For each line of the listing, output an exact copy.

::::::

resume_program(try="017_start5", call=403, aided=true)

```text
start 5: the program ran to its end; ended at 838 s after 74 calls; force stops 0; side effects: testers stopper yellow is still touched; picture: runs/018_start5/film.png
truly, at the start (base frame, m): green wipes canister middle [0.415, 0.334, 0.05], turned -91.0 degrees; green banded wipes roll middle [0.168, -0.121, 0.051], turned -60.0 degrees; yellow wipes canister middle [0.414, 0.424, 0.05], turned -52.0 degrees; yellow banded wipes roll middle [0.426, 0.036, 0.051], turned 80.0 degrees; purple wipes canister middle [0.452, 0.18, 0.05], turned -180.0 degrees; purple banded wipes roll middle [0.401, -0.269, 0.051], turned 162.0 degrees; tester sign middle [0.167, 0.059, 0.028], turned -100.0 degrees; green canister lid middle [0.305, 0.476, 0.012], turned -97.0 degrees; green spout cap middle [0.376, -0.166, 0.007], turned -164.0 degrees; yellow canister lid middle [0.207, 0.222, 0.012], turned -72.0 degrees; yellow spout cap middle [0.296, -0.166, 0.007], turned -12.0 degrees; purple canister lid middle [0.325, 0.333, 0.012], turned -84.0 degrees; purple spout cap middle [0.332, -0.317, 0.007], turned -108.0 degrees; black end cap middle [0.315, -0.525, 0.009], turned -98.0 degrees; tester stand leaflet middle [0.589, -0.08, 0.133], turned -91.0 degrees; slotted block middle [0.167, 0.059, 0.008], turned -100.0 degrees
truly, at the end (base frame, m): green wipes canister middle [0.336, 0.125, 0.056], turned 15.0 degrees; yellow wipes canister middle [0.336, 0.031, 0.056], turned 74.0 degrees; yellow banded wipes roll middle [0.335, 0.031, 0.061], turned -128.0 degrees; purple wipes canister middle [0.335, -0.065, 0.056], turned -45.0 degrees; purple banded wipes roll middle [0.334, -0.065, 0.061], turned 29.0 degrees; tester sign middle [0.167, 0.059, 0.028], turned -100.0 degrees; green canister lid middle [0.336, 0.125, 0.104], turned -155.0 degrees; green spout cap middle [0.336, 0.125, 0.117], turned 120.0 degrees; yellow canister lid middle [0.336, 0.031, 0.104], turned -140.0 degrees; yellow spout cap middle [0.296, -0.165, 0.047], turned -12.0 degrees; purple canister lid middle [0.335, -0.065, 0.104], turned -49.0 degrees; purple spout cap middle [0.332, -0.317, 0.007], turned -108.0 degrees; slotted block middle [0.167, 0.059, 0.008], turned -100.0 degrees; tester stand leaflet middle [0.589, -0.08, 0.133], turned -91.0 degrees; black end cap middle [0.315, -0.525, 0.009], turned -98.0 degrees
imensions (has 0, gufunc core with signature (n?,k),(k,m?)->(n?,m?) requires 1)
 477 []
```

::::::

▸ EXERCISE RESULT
resume_program(try="017_start5", call=403, aided=true)

```text
start 5: the program ran to its end; ended at 838 s after 74 calls; force stops 0; side effects: testers stopper yellow is still touched; picture: runs/018_start5/film.png
truly, at the start (base frame, m): green wipes canister middle [0.415, 0.334, 0.05], turned -91.0 degrees; green banded wipes roll middle [0.168, -0.121, 0.051], turned -60.0 degrees; yellow wipes canister middle [0.414, 0.424, 0.05], turned -52.0 degrees; yellow banded wipes roll middle [0.426, 0.036, 0.051], turned 80.0 degrees; purple wipes canister middle [0.452, 0.18, 0.05], turned -180.0 degrees; purple banded wipes roll middle [0.401, -0.269, 0.051], turned 162.0 degrees; tester sign middle [0.167, 0.059, 0.028], turned -100.0 degrees; green canister lid middle [0.305, 0.476, 0.012], turned -97.0 degrees; green spout cap middle [0.376, -0.166, 0.007], turned -164.0 degrees; yellow canister lid middle [0.207, 0.222, 0.012], turned -72.0 degrees; yellow spout cap middle [0.296, -0.166, 0.007], turned -12.0 degrees; purple canister lid middle [0.325, 0.333, 0.012], turned -84.0 degrees; purple spout cap middle [0.332, -0.317, 0.007], turned -108.0 degrees; black end cap middle [0.315, -0.525, 0.009], turned -98.0 degrees; tester stand leaflet middle [0.589, -0.08, 0.133], turned -91.0 degrees; slotted block middle [0.167, 0.059, 0.008], turned -100.0 degrees
truly, at the end (base frame, m): green wipes canister middle [0.336, 0.125, 0.056], turned 15.0 degrees; yellow wipes canister middle [0.336, 0.031, 0.056], turned 74.0 degrees; yellow banded wipes roll middle [0.335, 0.031, 0.061], turned -128.0 degrees; purple wipes canister middle [0.335, -0.065, 0.056], turned -45.0 degrees; purple banded wipes roll middle [0.334, -0.065, 0.061], turned 29.0 degrees; tester sign middle [0.167, 0.059, 0.028], turned -100.0 degrees; green canister lid middle [0.336, 0.125, 0.104], turned -155.0 degrees; green spout cap middle [0.336, 0.125, 0.117], turned 120.0 degrees; yellow canister lid middle [0.336, 0.031, 0.104], turned -140.0 degrees; yellow spout cap middle [0.296, -0.165, 0.047], turned -12.0 degrees; purple canister lid middle [0.335, -0.065, 0.104], turned -49.0 degrees; purple spout cap middle [0.332, -0.317, 0.007], turned -108.0 degrees; slotted block middle [0.167, 0.059, 0.008], turned -100.0 degrees; tester stand leaflet middle [0.589, -0.08, 0.133], turned -91.0 degrees; black end cap middle [0.315, -0.525, 0.009], turned -98.0 degrees
imensions (has 0, gufunc core with signature (n?,k),(k,m?)->(n?,m?) requires 1)
 477 []
```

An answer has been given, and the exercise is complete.